The public will have a chance to learn about Indigenization as a Pathway to Resiliency at a free public lecture by UWinnipeg’s President and Vice-Chancellor, Dr. Annette Trimbee, on Friday, March 15.

President Trimbee will reflect on best practices toward Indigenization, with a specific emphasis on UWinnipeg’s efforts to support Indigenous students from early learning through to university graduation, during the 17th Igbo Educational Lecture Series (IELS) event hosted by the hosted by the Umunna Igbo Cultural Association of Manitoba Inc. and UWinnipeg’s Global College.

“Our approach to Indigenization continues to be informed by the Truth and Reconciliation Commission’s Calls to Action,” said President Trimbee. “As a place of learning, we recognize our role in supporting the development of the next generation of leaders and we are committed to including more Indigenous people, perspectives, and knowledge in the academy. Our community has taken a number of important steps toward Indigenization over the last few years and I look forward to sharing what we have learned.”

UWinnipeg is one of the first universities in Canada to mandate that all incoming undergraduate students learn about Indigenous peoples and be exposed to Indigenous perspectives and worldviews.
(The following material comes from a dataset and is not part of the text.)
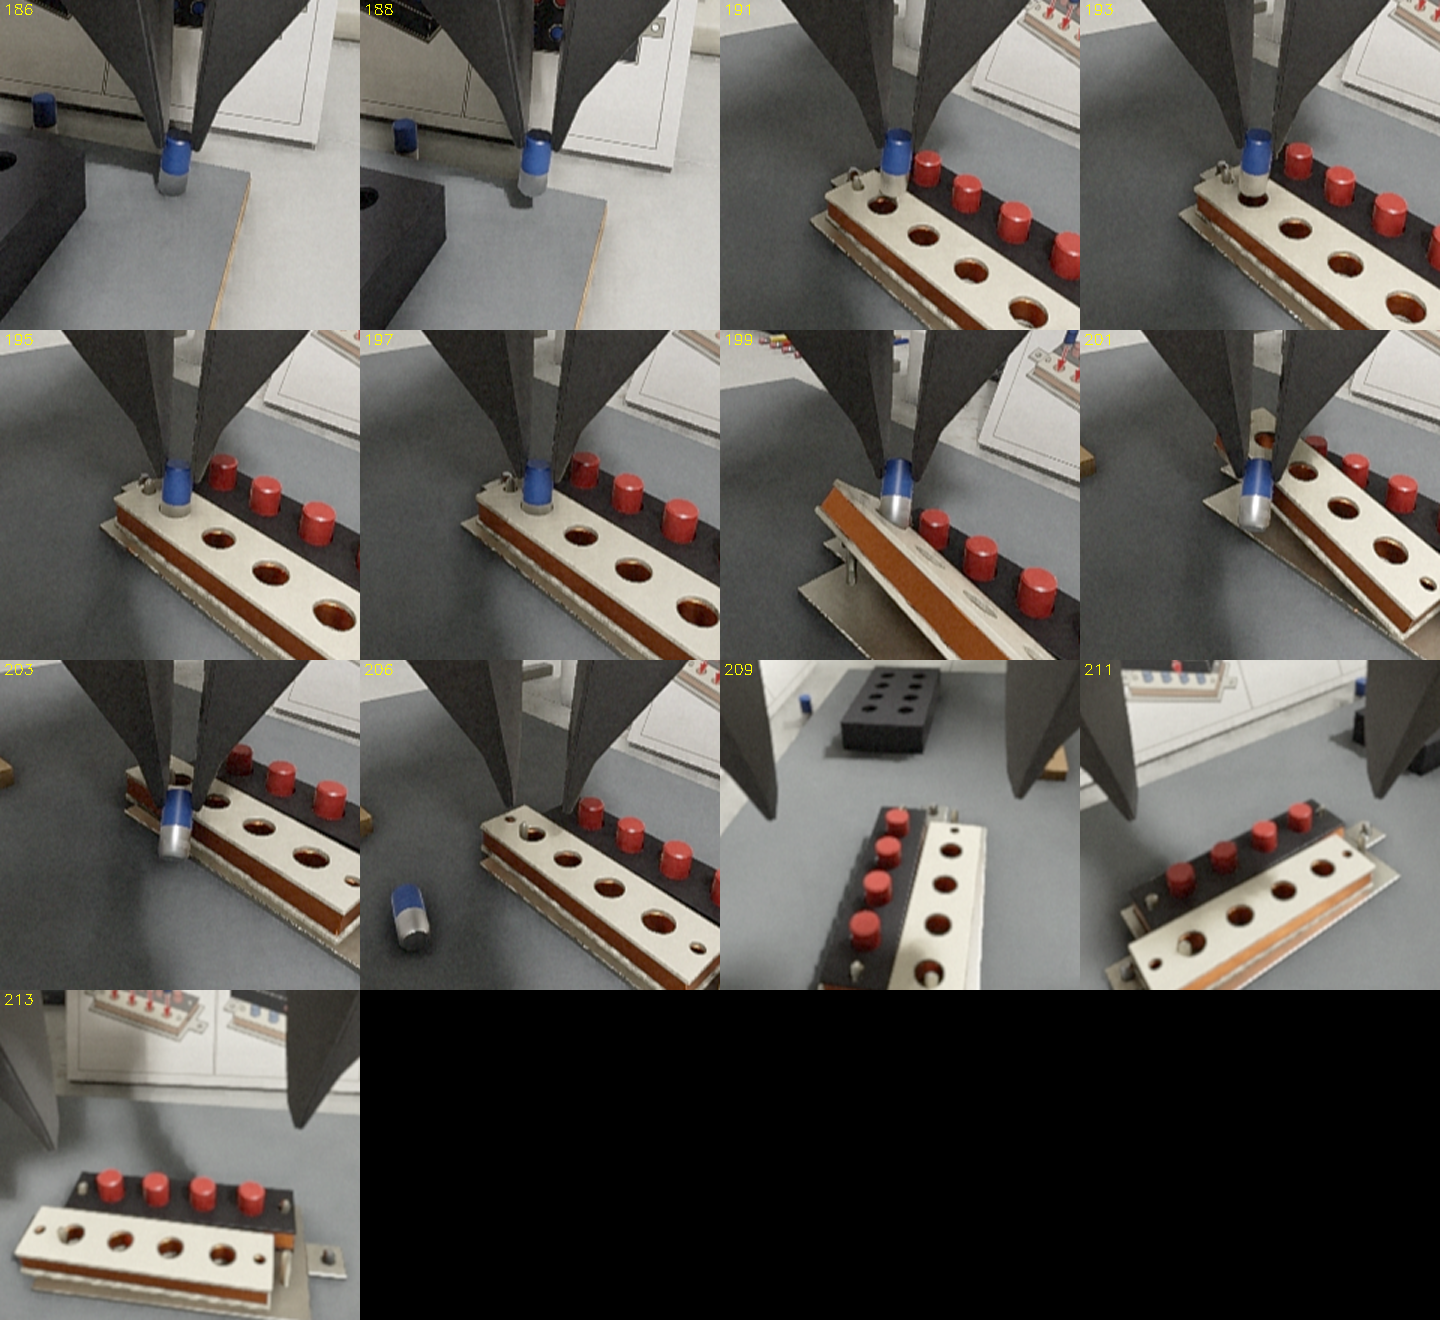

The annual Indigenous Summer Scholars program encourages Indigenous students to explore graduate studies opportunities in 10-week research assistantships with faculty researchers from a variety of areas.  An Indigenous Advisory Circle ensures the inclusion of Indigenous Peoples’ perspectives in the governance of the University, and the achievements of Indigenous academics and community members are honoured at graduation ceremonies, at the annual Spring Pow Wow, and at various events throughout the year.

Dr. Michael Eze, Department of Chemistry, has played a key role in organizing and convening the series since its inception, bringing together students, faculty, and community members to share important conversations on human rights, human security, and peace while advocating for harmonious and meaningful coexistence. He was thrilled when President Trimbee agreed to give this year’s lecture.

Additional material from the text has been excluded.